Alfred Hitchcock was born at 517 The High Road, now better known as High Road Leytonstone. His father was a greengrocer and Hitchcock was literally born above the shop, just as Shakespeare was.
Hitchcock’s movies are saturated with his childhood experiences in Leytonstone. He would wander up the road to see the travelling fairs on the open land beyond what is now the Green Man roundabout. He was an avid user of public transport, travelling all over the neighbourhood on trams, buses and trains. The family greengrocery gave him a lifelong interest in fruit and veg (watch out for it in his movies, along with shop scenes and food themes). Sabotage (1936) reconstructs the family home and locates it next door to a cinema, in an imaginative tribute to The High Road.
The worst experience of Hitchcock's early life came when his father sent him to the local police station with a note saying he’d been a very naughty boy and would they please lock him up. Which the police did. It was only for five minutes but the experience fuelled all those films about innocent men falsely persecuted or imprisoned for crimes they haven’t committed. The experience also lies behind that scene in Young and Innocent (1937) where two constables chasing after a wanted man get a lift from a carter - who makes them get in with his cargo of honking pigs. Gosh, what was Hitchcock trying to suggest?
Not far away from the family home was the grave of a victim of Jack the Ripper. Mix all that in with a strict, repressive Catholic upbringing and you have some of the central obsessions of Hitchcock’s movie-making.
Here in the London Borough of Waltham Forest we are fortunate that we have a local authority with an established record of commitment to local history, culture and the arts. A pattern of well-marked walking and cycling trails encourage visitors to explore the many local sites associated with such famous people as Samuel Pepys, John Keats, Benjamin Disraeli, William Morris, and many others. But the jewel in the crown is undoubtedly the Alfred Hitchcock Birthplace Museum. When Hitchcock’s modest birthplace came up for sale, the council of the time moved swiftly to purchase it. Today, The Alfred Hitchcock Birthplace Museum, and the adjacent Hitchcock Study Centre, draws visitors and film students from around the world, eager not only to visit the birthplace of one of the twentieth century’s greatest directors, but also to see the local sites which meant so much to Hitchcock and which energised his entire film career. These days Leytonstone is more or less synonymous with Hitchcock, with numerous streets named after the great man and his films, the prize-winning ‘Hitchcock trail’ and the world-famous Hitchcock statue at Harrow Green.
Of course some crap councils would have taken no interest at all in Hitchcock and would have allowed the house to be knocked down and the site used for a garage selling petrol and second-hand cars.
But enough idle chatter. Here is the picture you have been waiting to see. The Alfred Hitchcock Birthplace Museum on High Road Leytonstone.

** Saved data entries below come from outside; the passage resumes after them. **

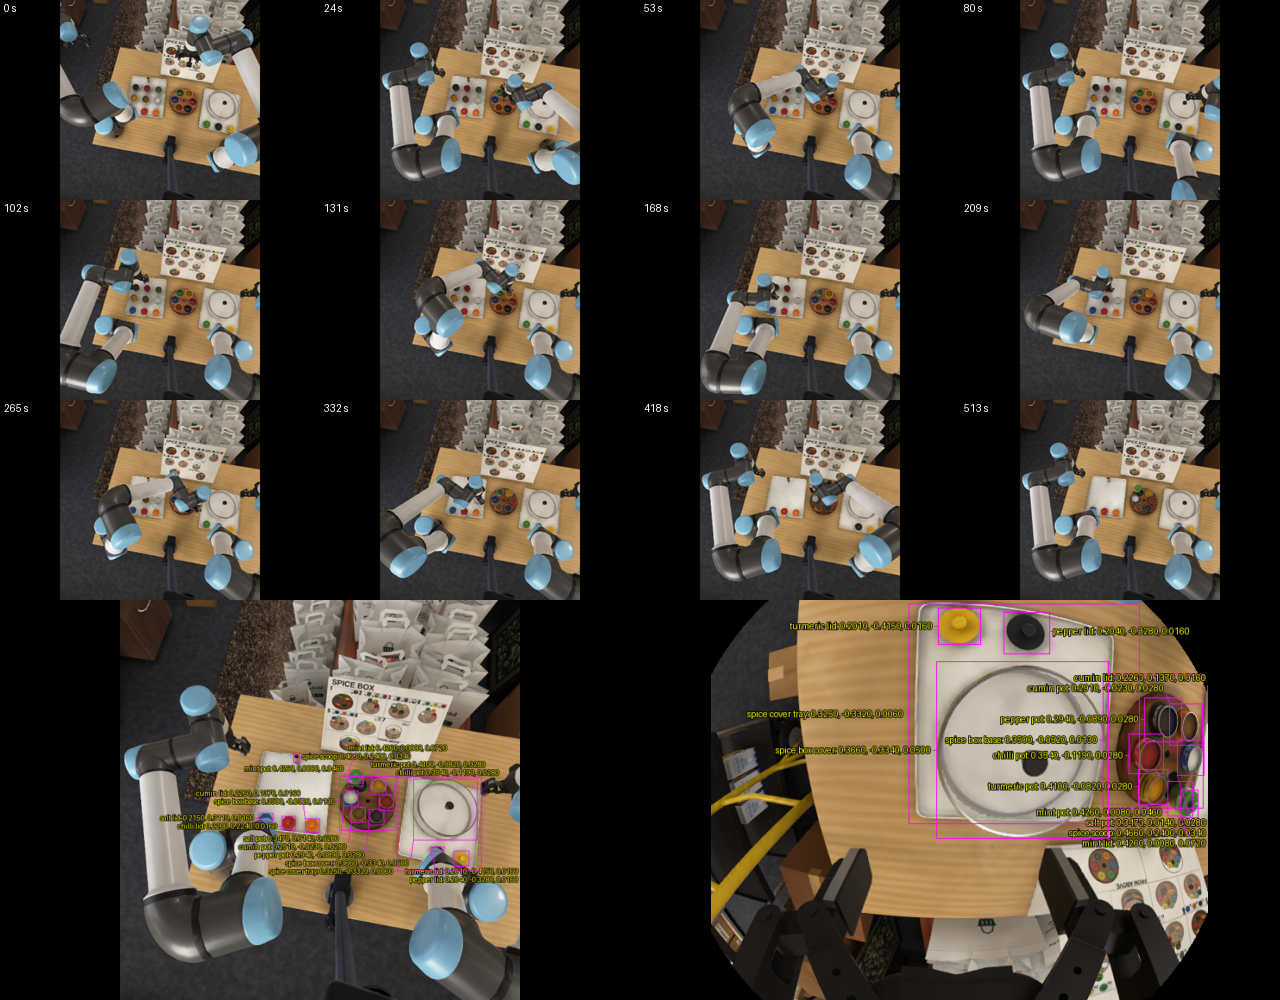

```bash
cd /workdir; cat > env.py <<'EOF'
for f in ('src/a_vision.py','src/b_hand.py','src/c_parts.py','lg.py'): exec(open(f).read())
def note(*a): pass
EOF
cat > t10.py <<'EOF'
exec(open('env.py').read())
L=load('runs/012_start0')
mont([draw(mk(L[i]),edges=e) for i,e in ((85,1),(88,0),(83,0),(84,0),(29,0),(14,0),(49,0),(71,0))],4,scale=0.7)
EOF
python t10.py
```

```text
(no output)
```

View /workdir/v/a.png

And since every picture tells a story, note the sensitively located lighting column and the railings, perfect for making mincemeat of a cyclist when a passing HGV whose driver is being 'careless' or not paying 'due care and attention' or whose vehicle is held together by coat hangers, drifts into the cycle lane. And that BEST HAND CAR WASH sign really brightens up the walking environment, does it not?